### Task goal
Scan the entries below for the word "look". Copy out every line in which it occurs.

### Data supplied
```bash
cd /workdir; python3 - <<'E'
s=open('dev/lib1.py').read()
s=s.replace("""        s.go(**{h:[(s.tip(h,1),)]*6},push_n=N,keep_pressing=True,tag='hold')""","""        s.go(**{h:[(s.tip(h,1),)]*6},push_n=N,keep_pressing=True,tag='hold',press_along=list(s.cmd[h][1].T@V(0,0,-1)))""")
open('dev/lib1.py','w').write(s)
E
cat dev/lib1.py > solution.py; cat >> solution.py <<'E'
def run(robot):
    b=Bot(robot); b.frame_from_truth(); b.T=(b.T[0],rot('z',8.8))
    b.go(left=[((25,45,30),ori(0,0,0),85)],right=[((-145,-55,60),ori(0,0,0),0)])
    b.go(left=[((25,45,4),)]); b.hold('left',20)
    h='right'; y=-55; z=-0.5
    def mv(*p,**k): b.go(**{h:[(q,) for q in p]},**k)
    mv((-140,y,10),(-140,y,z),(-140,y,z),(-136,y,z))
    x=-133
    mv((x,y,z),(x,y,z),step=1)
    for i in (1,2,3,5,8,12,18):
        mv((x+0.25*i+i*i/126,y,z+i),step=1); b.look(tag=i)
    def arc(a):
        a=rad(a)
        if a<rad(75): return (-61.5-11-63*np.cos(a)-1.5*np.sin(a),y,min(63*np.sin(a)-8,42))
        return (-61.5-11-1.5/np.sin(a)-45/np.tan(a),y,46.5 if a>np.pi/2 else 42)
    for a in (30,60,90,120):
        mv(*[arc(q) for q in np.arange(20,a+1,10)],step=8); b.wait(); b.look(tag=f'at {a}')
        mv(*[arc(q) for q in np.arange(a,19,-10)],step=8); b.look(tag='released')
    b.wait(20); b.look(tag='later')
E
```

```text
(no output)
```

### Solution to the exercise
        mv((x+0.25*i+i*i/126,y,z+i),step=1); b.look(tag=i)
        mv(*[arc(q) for q in np.arange(20,a+1,10)],step=8); b.wait(); b.look(tag=f'at {a}')
        mv(*[arc(q) for q in np.arange(a,19,-10)],step=8); b.look(tag='released')
    b.wait(20); b.look(tag='later')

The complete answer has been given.